日本酒で有名な県といえば?生産量や消費量から読み解くお酒造りの文化
日本では、47都道府県全ての地域で日本酒が造られているのをご存知でしたか?そして1000ヶ所を超える酒蔵が点在し、その地域に根付いたお酒造りをしています。
今回は日本酒の生産量、原料である酒米、日本酒の消費量に着目し「日本酒で有名な県」を紹介します。
日本酒を飲んで楽しむのはもちろんですが、日本酒にまつわる豆知識を知ることで、より日本酒を楽しむ幅が広がる内容となっています。
日本酒造りで有名な酒処トップ3といえば?
まずは日本酒の生産量トップ3の都道府県から紹介します。スーパー、コンビニ、チェーンの飲食店で見かける多くの日本酒は、上位3つの都道府県のお酒が多くを占めています。
日本の2大酒処:兵庫県と京都府
兵庫県の灘(なだ)、京都府の伏見(ふしみ)は2大酒処として、古くは江戸時代からお酒造りが盛んな地域です。
現在でも都道府県別では兵庫県が全国1位、京都府が全国2位の日本酒(清酒)の生産量を誇っています。

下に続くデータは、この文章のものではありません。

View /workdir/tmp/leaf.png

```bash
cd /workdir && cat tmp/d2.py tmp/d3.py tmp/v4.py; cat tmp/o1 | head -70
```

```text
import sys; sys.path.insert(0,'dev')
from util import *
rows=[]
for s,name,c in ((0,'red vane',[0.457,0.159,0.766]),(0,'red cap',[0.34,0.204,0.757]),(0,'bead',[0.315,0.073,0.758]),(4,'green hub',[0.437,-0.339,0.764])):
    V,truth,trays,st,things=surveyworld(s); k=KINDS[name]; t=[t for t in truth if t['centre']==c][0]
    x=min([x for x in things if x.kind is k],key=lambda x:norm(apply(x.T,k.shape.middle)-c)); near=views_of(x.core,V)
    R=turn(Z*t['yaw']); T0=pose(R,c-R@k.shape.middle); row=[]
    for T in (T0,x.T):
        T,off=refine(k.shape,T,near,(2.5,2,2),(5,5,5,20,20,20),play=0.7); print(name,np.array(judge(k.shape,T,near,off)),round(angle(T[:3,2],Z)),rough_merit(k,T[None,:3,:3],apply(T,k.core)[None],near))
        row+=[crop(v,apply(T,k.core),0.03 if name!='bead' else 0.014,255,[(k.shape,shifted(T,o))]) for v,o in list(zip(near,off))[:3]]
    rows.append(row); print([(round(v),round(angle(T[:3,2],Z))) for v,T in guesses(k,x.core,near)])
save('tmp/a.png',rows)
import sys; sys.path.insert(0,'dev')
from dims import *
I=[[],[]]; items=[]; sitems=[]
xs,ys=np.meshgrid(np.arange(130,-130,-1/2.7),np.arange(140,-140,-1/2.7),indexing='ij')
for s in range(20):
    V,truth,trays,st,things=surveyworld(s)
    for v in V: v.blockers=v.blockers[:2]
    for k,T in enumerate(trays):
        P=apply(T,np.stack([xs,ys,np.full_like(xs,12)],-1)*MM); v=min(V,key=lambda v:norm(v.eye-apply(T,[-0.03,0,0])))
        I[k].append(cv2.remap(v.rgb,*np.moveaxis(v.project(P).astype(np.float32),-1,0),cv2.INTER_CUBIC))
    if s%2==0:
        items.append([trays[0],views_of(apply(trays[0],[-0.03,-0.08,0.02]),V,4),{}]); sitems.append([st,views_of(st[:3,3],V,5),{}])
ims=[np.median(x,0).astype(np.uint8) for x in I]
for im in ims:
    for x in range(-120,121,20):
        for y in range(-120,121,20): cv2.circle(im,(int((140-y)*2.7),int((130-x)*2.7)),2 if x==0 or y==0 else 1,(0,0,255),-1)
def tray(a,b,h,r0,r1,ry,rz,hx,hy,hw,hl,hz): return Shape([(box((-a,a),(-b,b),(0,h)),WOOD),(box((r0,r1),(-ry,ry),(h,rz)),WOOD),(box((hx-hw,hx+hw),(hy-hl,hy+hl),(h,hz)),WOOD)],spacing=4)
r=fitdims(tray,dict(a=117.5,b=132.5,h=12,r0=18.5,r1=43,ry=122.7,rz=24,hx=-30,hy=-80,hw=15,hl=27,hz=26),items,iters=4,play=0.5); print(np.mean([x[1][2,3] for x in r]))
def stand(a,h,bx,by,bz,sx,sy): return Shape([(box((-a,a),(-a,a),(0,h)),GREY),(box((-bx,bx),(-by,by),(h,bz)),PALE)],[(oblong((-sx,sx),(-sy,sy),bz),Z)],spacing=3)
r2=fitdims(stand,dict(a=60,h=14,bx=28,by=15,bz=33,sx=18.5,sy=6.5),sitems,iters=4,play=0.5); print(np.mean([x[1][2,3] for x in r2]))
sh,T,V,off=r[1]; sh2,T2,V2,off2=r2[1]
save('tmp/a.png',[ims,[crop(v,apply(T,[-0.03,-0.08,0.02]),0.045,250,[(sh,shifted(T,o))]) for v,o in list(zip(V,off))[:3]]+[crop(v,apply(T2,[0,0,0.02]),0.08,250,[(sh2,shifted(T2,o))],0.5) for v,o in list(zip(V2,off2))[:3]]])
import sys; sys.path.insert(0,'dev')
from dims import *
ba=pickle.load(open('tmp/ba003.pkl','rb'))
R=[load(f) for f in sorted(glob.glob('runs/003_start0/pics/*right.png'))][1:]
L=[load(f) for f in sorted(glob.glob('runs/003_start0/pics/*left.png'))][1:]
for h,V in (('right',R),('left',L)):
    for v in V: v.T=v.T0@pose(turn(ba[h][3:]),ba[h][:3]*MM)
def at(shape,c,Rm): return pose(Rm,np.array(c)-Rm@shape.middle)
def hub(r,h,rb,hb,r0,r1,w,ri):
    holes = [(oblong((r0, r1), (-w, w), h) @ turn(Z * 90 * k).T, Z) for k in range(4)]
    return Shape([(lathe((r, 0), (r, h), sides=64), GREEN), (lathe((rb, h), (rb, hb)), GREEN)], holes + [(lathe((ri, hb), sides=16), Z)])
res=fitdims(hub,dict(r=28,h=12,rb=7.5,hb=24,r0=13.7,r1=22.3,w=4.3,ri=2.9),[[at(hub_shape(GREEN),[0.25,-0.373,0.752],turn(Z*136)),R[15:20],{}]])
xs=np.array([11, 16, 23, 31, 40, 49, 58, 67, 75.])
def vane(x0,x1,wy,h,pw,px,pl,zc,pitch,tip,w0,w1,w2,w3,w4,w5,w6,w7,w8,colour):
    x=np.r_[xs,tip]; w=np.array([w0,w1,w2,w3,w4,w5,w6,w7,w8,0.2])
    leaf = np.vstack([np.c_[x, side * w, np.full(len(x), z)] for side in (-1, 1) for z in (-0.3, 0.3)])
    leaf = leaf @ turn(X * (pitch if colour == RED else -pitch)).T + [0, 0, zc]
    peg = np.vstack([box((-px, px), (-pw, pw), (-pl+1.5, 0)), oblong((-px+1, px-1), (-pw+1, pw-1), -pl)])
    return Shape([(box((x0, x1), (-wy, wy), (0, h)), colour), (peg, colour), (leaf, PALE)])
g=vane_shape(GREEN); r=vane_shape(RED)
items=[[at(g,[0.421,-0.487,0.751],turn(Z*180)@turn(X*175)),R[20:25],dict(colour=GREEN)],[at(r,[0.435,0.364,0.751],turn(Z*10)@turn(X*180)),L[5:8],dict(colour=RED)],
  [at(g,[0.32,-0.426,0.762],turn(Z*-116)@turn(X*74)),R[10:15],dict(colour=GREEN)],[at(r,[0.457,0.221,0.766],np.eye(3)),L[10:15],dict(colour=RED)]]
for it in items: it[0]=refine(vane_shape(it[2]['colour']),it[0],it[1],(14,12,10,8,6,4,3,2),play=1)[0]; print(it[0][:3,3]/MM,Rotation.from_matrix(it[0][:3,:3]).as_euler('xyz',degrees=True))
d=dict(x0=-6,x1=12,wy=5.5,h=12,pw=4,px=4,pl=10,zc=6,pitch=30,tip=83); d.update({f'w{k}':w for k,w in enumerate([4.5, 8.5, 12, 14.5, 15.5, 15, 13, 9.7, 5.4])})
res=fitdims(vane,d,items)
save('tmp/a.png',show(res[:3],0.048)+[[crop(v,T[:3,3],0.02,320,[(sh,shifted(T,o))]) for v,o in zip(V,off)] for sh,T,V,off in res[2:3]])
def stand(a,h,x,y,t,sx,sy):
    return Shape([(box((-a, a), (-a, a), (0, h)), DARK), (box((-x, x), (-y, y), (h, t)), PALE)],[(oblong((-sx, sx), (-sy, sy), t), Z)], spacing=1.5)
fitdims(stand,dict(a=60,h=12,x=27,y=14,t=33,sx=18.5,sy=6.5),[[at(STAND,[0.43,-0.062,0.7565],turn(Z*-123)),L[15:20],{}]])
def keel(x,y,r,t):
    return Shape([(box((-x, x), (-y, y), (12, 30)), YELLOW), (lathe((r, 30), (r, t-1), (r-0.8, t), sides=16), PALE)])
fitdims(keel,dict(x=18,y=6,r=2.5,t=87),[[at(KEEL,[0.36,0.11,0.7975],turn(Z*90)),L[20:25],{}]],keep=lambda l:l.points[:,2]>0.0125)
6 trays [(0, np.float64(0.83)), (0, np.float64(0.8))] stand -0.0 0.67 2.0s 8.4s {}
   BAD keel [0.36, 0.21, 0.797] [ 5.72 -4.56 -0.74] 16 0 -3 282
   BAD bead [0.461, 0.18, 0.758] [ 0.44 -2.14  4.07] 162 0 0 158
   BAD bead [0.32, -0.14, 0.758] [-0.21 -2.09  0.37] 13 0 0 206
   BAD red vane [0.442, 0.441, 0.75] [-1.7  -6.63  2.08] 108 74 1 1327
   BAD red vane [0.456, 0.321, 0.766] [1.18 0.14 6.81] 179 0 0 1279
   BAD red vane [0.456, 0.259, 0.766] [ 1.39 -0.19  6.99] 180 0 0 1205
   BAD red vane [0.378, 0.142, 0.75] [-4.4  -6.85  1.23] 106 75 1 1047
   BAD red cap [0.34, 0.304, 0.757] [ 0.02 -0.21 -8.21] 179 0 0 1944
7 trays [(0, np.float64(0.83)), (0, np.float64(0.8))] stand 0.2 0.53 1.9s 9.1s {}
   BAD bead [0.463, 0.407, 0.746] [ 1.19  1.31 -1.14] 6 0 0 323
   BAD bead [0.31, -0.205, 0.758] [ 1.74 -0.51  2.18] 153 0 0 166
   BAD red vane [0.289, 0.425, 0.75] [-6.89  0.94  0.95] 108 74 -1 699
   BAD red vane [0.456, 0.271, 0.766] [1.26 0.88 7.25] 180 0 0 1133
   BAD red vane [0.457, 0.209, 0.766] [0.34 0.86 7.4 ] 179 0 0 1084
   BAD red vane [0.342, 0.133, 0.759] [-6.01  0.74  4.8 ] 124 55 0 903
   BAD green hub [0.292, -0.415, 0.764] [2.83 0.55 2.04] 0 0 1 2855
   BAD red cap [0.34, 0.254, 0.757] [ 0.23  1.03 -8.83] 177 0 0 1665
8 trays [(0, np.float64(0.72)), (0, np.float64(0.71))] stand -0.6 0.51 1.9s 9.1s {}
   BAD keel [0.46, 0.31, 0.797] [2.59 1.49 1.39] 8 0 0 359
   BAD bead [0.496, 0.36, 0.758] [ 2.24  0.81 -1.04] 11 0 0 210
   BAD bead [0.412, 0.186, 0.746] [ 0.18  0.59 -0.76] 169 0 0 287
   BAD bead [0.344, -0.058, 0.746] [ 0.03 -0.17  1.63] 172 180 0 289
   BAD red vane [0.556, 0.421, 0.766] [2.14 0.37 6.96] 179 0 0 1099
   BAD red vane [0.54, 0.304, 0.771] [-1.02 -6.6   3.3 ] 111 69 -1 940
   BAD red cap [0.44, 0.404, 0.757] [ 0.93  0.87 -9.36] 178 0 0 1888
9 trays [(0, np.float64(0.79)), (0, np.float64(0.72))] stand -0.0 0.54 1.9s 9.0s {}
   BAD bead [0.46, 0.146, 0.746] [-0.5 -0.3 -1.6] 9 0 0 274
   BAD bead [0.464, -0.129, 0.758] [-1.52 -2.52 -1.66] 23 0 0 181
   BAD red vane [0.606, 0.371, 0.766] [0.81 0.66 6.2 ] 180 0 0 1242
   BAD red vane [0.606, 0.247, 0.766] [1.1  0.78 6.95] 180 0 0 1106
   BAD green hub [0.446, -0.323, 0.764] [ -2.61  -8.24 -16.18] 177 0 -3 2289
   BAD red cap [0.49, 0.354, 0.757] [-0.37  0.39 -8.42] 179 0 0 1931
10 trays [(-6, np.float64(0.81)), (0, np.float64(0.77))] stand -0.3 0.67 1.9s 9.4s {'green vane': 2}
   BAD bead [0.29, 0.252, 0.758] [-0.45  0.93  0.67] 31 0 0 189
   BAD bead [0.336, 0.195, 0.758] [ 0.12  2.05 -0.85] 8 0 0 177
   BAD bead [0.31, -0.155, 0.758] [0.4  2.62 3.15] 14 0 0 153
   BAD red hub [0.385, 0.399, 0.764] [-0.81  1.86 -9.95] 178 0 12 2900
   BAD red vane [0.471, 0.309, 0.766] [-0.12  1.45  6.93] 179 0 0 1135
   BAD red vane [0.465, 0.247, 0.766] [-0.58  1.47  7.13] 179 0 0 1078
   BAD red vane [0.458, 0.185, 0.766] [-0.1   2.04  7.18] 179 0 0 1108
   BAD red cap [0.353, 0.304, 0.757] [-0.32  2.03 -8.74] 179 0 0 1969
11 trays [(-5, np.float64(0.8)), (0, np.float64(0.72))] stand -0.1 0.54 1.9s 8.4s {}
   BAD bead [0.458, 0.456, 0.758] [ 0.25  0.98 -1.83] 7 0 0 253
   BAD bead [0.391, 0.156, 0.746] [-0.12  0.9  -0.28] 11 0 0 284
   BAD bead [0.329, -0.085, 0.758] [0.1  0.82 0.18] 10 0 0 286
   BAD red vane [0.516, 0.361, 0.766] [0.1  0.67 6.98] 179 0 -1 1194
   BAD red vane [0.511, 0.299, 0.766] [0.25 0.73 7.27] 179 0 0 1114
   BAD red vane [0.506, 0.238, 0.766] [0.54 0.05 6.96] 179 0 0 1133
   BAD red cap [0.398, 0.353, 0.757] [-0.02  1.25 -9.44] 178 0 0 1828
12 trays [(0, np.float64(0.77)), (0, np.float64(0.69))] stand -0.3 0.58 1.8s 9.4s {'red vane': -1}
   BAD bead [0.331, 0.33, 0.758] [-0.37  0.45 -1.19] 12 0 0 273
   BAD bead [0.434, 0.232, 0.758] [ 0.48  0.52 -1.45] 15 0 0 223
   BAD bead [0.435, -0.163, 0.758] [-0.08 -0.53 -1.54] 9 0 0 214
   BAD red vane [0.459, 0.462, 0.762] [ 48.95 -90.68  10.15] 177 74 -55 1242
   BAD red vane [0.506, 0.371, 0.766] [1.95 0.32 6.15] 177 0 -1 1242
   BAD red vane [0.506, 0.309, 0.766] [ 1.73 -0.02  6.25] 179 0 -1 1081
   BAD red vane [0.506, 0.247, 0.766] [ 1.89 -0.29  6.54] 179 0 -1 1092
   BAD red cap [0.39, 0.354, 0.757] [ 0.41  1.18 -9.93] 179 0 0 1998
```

この2つのエリアは多くの酒蔵が点在し、歩いて巡れる酒蔵ツアーも人気です。それぞれの酒蔵で試飲をしながら自分好みの日本酒も見つけられそうですね。
灘、京都以外では広島の西条も酒蔵巡りでは有名なエリアです。 >>関連記事:日本酒のテーマパーク西条酒蔵巡り!7酒蔵を徹底的に楽しめる散策ルートを紹介!
また、灘と伏見には大手メーカーの酒蔵が点在し、そこで造られた日本酒は全国へ流通し、スーパーやコンビニでよく見かけることができます。最近では日本酒を飲み慣れていない層へ向けた商品も多く開発され、特にお家飲みで重宝しそうな日本酒も発売されています。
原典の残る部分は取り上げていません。